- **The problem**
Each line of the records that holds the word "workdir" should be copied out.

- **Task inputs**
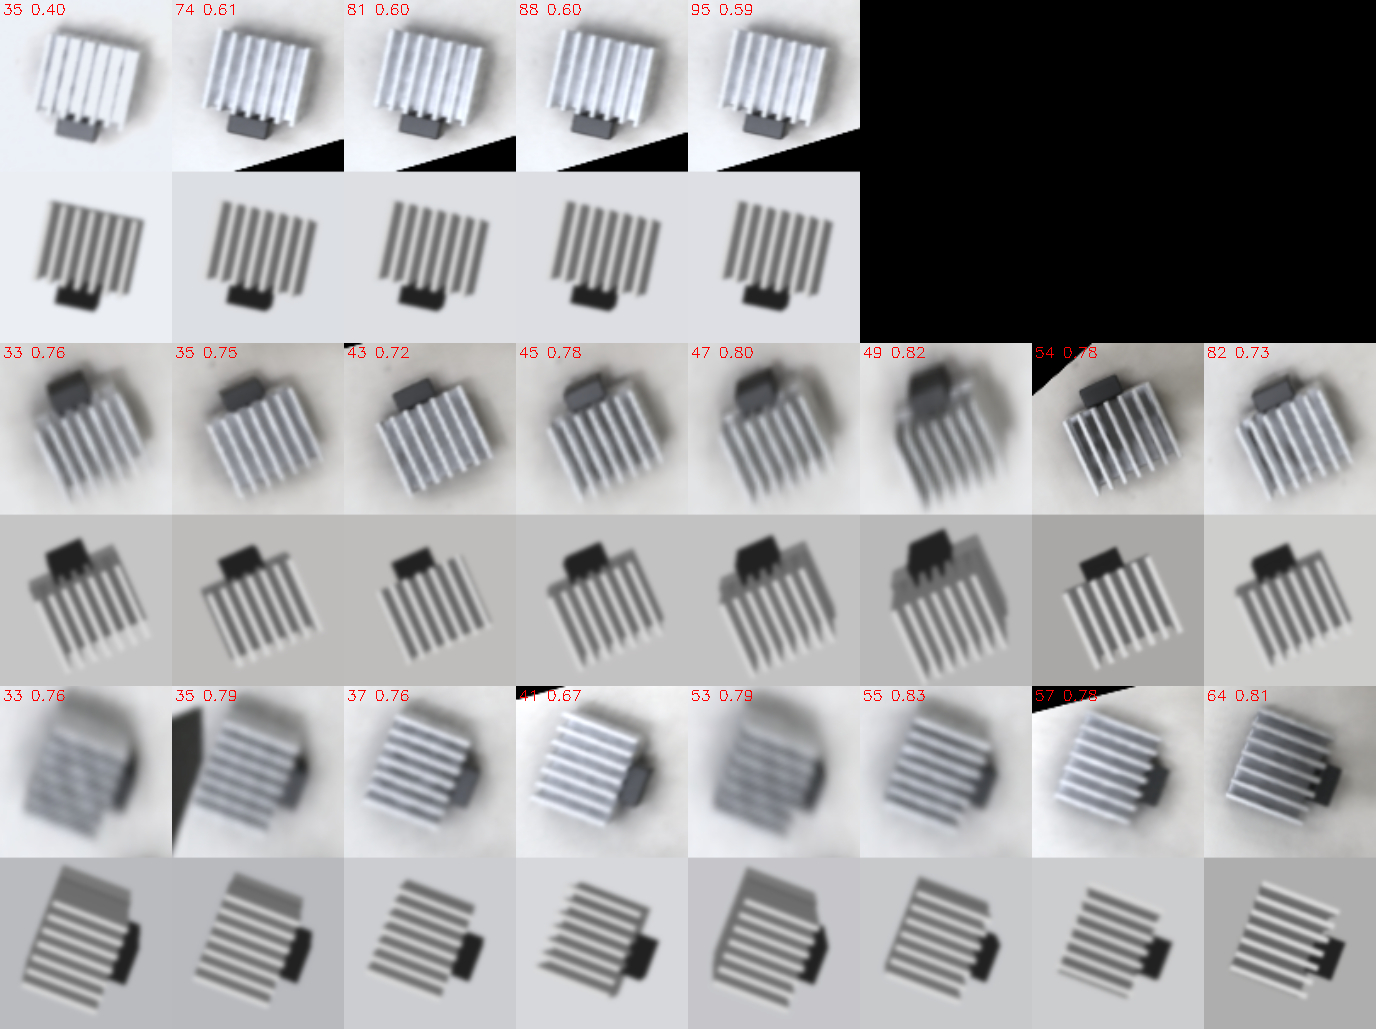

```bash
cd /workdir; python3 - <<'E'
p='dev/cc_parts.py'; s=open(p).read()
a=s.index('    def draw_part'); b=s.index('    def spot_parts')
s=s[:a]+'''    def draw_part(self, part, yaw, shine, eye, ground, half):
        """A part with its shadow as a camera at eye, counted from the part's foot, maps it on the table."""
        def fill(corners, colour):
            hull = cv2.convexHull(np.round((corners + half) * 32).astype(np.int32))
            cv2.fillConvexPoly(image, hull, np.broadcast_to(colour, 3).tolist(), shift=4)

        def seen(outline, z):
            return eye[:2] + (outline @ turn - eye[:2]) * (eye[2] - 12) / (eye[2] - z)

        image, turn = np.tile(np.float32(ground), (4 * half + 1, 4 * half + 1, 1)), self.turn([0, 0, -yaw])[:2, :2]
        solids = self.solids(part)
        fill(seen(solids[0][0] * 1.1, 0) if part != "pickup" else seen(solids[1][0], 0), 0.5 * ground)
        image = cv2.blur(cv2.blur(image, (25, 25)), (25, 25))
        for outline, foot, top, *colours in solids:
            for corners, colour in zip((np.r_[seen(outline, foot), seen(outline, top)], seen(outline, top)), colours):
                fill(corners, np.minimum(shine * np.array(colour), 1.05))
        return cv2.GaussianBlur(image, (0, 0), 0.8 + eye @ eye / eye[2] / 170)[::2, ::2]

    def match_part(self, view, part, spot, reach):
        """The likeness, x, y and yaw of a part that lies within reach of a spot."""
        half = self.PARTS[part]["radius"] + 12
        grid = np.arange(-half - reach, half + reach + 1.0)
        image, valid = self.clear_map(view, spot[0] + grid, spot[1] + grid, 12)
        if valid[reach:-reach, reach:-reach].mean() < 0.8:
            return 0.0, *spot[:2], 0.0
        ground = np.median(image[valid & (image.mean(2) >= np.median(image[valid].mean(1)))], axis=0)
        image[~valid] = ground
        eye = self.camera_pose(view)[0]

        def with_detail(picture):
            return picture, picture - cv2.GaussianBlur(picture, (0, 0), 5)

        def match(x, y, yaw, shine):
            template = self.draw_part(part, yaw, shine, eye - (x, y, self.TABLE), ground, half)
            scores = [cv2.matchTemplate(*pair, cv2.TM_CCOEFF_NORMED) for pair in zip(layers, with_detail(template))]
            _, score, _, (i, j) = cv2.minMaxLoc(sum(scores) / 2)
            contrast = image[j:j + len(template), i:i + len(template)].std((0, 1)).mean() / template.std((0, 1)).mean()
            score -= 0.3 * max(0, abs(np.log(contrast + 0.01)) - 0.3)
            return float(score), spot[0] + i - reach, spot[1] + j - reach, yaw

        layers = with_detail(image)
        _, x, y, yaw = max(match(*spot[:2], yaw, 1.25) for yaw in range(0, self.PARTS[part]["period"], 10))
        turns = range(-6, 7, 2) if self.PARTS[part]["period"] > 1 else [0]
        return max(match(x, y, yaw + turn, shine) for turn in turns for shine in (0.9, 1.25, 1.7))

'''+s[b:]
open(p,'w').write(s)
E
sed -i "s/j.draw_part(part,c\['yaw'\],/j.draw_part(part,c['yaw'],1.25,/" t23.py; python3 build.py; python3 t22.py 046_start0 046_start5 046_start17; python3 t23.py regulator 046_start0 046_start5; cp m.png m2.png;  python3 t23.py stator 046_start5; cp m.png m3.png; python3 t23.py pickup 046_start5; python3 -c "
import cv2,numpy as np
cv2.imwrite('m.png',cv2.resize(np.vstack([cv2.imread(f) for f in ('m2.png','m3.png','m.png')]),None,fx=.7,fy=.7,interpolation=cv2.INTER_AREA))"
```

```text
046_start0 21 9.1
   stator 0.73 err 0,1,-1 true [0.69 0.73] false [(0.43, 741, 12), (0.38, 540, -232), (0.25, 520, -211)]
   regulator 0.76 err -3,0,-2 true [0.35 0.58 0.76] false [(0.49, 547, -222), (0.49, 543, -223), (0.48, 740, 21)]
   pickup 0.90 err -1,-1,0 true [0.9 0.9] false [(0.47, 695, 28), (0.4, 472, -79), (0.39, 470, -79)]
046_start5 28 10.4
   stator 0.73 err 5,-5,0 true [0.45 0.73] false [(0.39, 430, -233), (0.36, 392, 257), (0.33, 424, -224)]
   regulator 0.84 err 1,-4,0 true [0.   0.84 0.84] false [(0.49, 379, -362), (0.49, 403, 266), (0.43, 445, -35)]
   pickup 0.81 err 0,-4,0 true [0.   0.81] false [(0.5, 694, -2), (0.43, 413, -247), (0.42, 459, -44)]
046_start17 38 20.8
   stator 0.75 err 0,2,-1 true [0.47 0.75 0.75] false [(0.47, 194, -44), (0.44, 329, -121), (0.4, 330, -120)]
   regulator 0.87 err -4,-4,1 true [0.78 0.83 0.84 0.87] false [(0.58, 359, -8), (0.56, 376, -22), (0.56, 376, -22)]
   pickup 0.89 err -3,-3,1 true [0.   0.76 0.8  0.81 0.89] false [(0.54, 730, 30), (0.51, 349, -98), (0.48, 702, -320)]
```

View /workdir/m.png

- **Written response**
cd /workdir; python3 - <<'E'
View /workdir/m.png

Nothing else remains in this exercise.